- Occupation: Agronomist
- Awards: Fellow of the Learned Society of Wales (2020)

Academic background
- Alma mater: University of Oxford (MA and DPhil)
- Thesis: Non-intrusive social preference assessment in broiler chickens (2006)
- Doctoral advisor: Marian Dawkins

Academic work
- Discipline: Agronomy
- Sub-discipline: Pig farming
- Institutions: Queen's University, Belfast; University of Leeds; University of Surrey; ;

= Lisa Collins (agronomist) =

British agronomist

Lisa M. Collins is a British veterinary scientist and agronomist who specializes in pig farming. She has worked at Queen's University, Belfast, the University of Leeds, and the University of Surrey.
==Biography==
Lisa Collins studied at the University of Oxford, where she obtained a Master of Arts degree in biological sciences. She subsequently obtained a DPhil in zoology, with her Oxford doctoral research centering on the welfare of broiler stocking densities. Her doctoral dissertation Non-intrusive social preference assessment in broiler chickens was supervised by Marian Dawkins. She was a research fellow at the Royal Veterinary College.

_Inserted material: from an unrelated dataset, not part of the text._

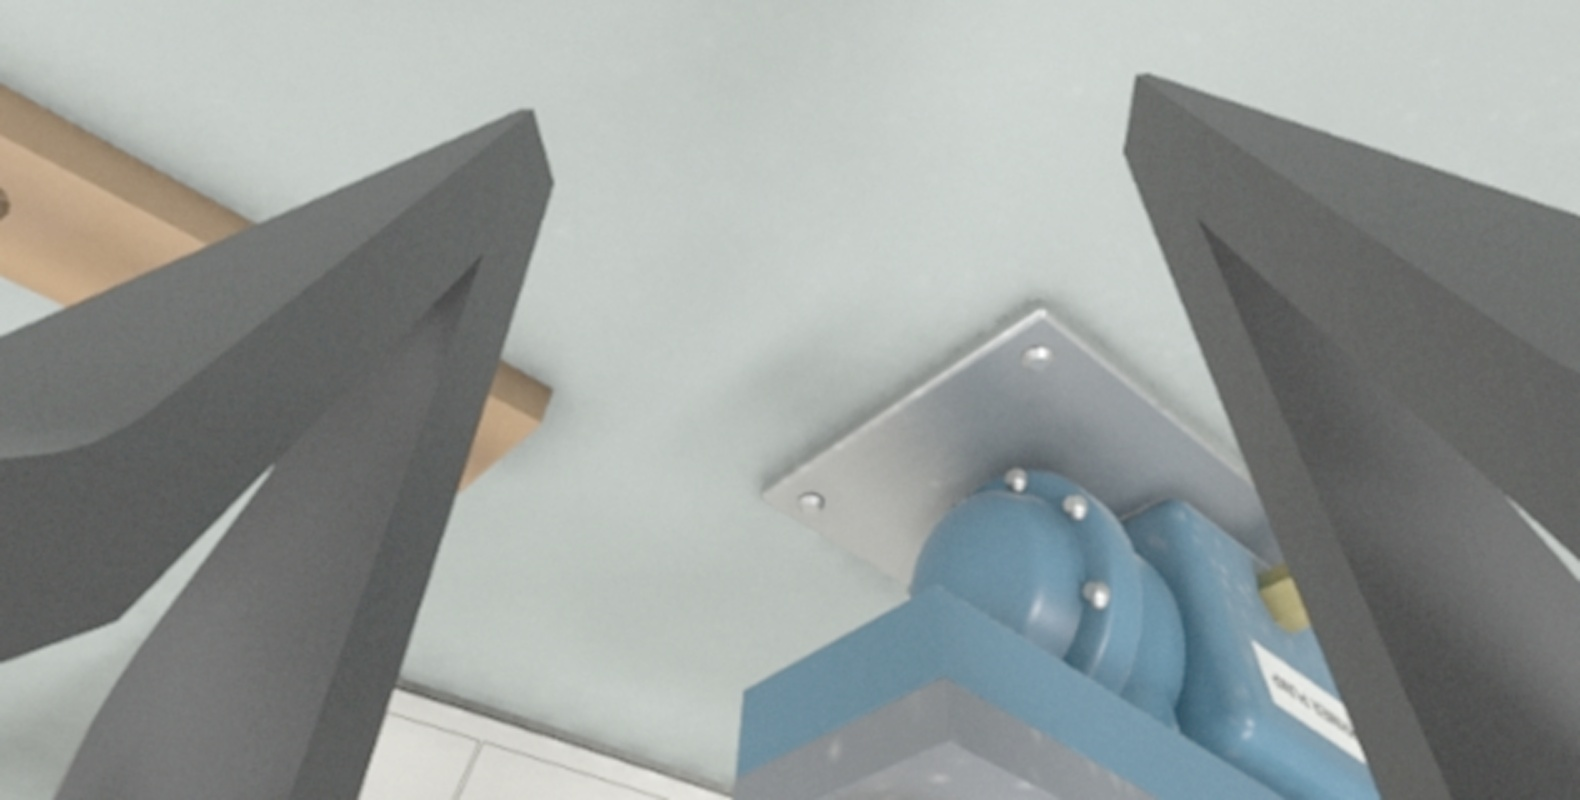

Collins worked at Queen's University, Belfast, where she was a lecturer in animal behaviour. She later moved to the University of Leeds, where she served as Professor of Animal Science and Pro-Dean for Research & Innovation. In 2023, she moved to University of Surrey to become Pro Vice Chancellor of Research and Innovation.

Collins researches technological agronomy and animal welfare, specifically pig farming. She researched smart agriculture during her time at Leeds, serving as principal investigator for the Global Food Security-funded PIGSustain project. She headed the Leeds' Smart Agri-Systems project to research sustainable smart agriculture to help pig farming navigate the future. She was president of the British Science Association Agriculture and Food Section in 2022. She was also Academic Director of the National Pig Centre and Director of Commercial Research for the Global Food and Environment Institute.

She was one of three co-winners of the 2011 Universities Federation for Animal Welfare Young Animal Welfare Scientist of the Year. She won the 2014 British Science Association Charles Darwin Award. She was appointed Fellow of the Learned Society of Wales in 2020. She is also a Fellow of the Royal Society of Biology and Fellow of the Royal Statistical Society.